This set off a quest for two reverse loop track thing-a-ma-bobs. Inserting these into a loop of track basically segments off a stretch of track with reverse polarity so that the electrons may once again be happy and your train may run … until it gets to the junction point of the original polarity whereupon it stops and you have to go over to the control panel and reverse the direction manually. Way too cumbersome and not at all fun. So, we had to pitch the spur idea. But did we pitch the trans-dining room express? Hell no. We just made it bigger so that we could have a full fledged electrical physics-behavin’ loop.
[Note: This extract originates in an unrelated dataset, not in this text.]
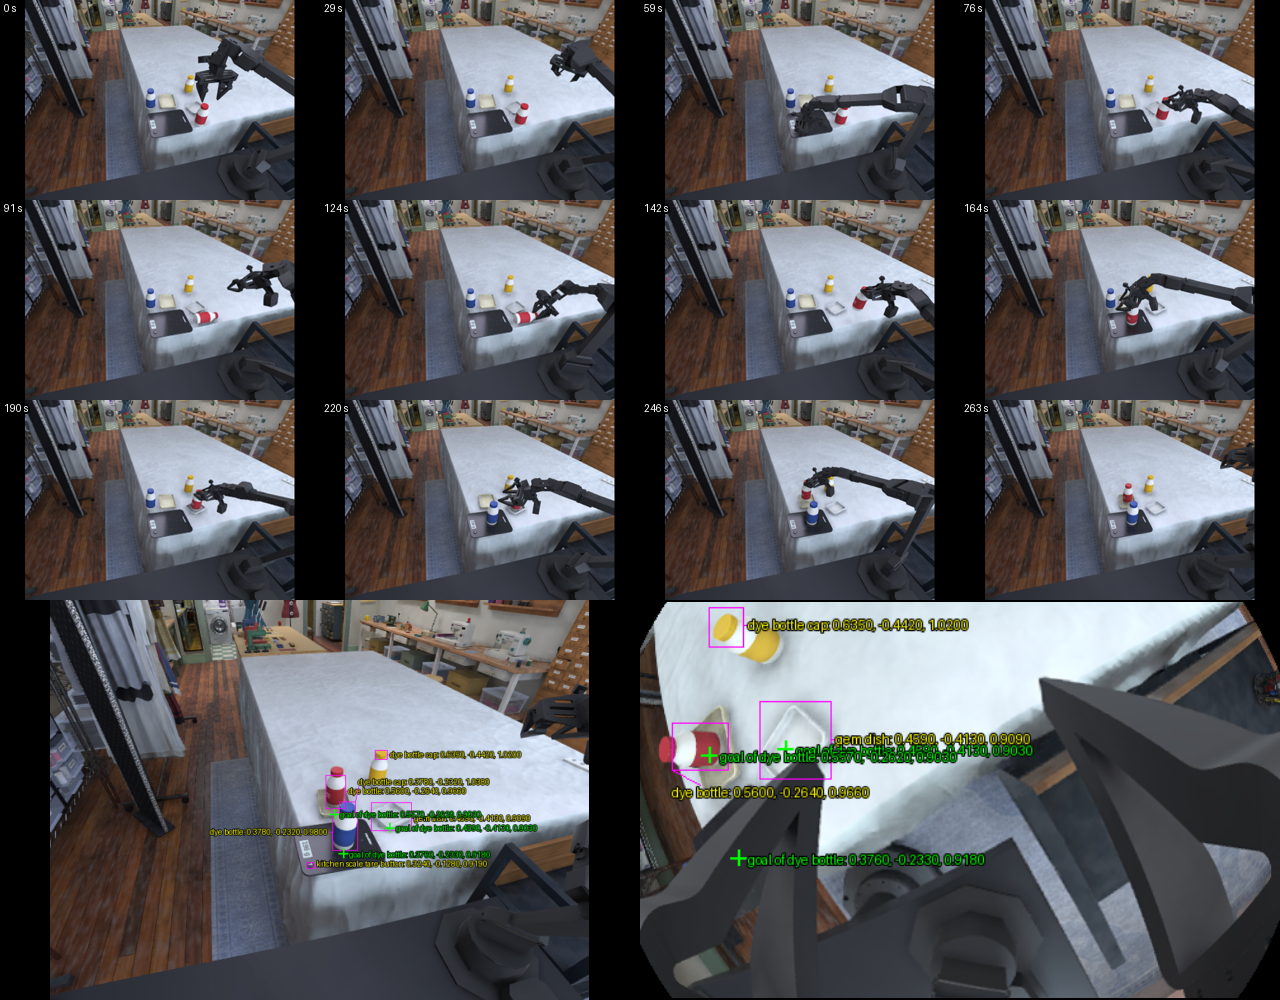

This was a source of great displeasure for my wife. (“Do you know how many drunk women in high heels are going to trip on that?!”) Chugga-chugga choo-choo.
Let’s end with the stats:
76 people drank …
2.5 handles of vodka
3/4 bottle stoli vanilla
1/3 handle gin
1 bottle scotch
4 cases of beer
2 bottles champagne
1 liter coke
1/2 handle bourbon
3 bottles merlot
3 bottles red zin
2 bottles chardonnay
1 bottle pinot grigio
1 bottle pinor noir
16 oz. homemade cider
1/2 gallon homemade applejack (god help ’em)
and ate …
9 lb ham
36 rolls
1 9×13 spinach squares
50 bacon-wrapped dates
1 bucketload of queso
2 mega-bags Fritos scoops
1 plate asparagus appetizers
2 loaves pepperoni bread
2 dozen mini-cupcakes
1/2 recipe goat cheese torta
assorted Twinkies, Ho Ho’s and cupcakes
1 apple cake
1 9×13 gooey toffee butter bars
dozens of sausage bites (1.5 packs of puff pastry)
1/2 recipe Oreo truffles
1 bag hugs pretzels
prosciutto swirls
and did not eat …
choco-covered fruits
my sister’s cookies
fudge
pralines
brownies
Until next year, happy holidays!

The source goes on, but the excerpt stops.